Purpose: Osteosarcoma is the main malignant primary bone tumor in children and adolescents for whom the prognosis remains poor, especially when metastasis is present at diagnosis. Because transforming growth factor-β (TGFβ) has been shown to promote metastasis in many solid tumors, we investigated the effect of the natural TGFβ/Smad signaling inhibitor Smad7 and the TβRI inhibitor SD-208 on osteosarcoma behavior.Experimental Design: By using a mouse model of osteosarcoma induced by paratibial injection of cells, we assessed the impact of Smad7 overexpression or SD-208 on tumor growth, tumor microenvironment, bone remodeling, and metastasis development.Results: First, we demonstrated that TGFβ levels are higher in serum samples from patients with osteosarcoma compared with healthy volunteers and that TGFβ/Smad3 signaling pathway is activated in clinical samples. Second, we showed that Smad7 slows the growth of the primary tumor and increases mice survival. We furthermore demonstrated that Smad7 expression does not affect in vitro osteosarcoma cell proliferation but affects the microarchitectural parameters of bone. In addition, Smad7-osteosarcoma bone tumors expressed lower levels of osteolytic factors such as RANKL, suggesting that Smad7 overexpression affects the “vicious cycle” established between tumor cells and bone cells by its ability to decrease osteoclast activity.

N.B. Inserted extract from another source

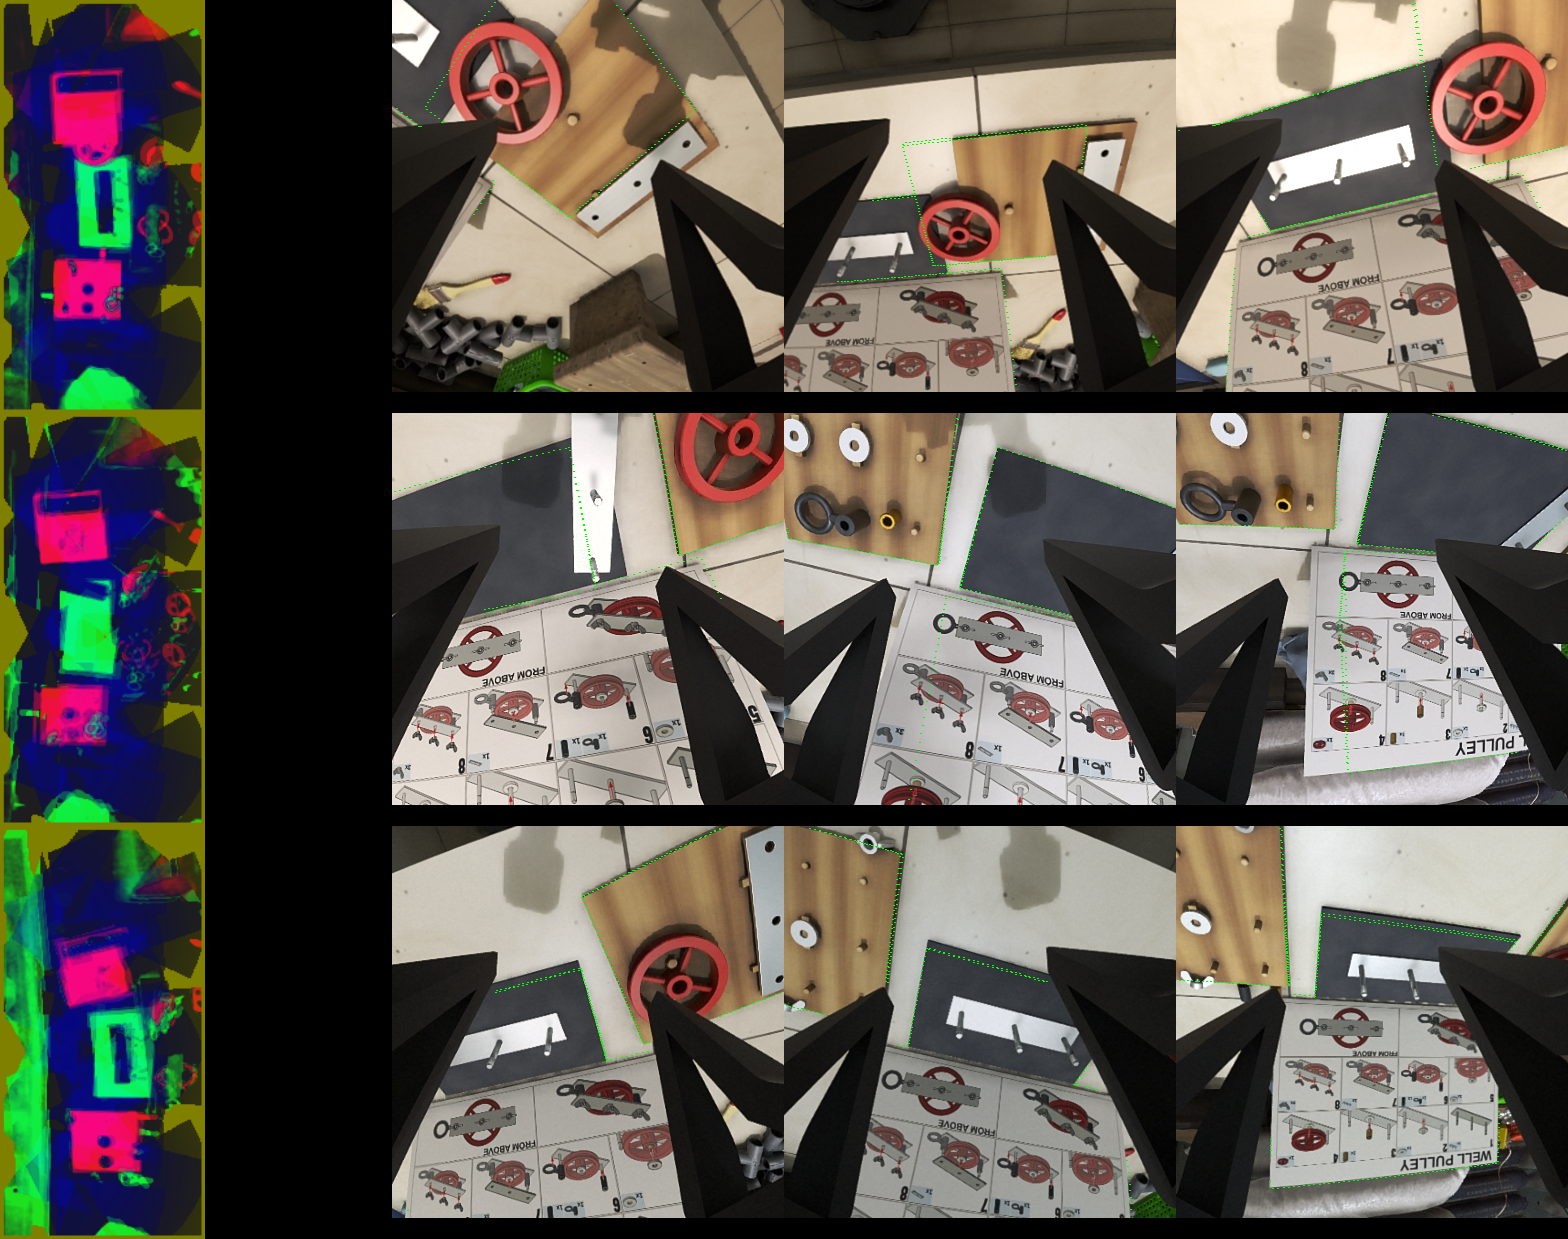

Finally, we showed that Smad7 overexpression in osteosarcoma cells and the treatment of mice with SD208 inhibit the development of lung metastasis.Conclusion: Taken together, these results demonstrate that the inhibition of the TGFβ/Smad signaling pathway may be a promising therapeutic strategy against tumor progression of osteosarcoma, specifically against the development of lung metastasis. Clin Cancer Res; 20(19); 5097–112. ©2014 AACR.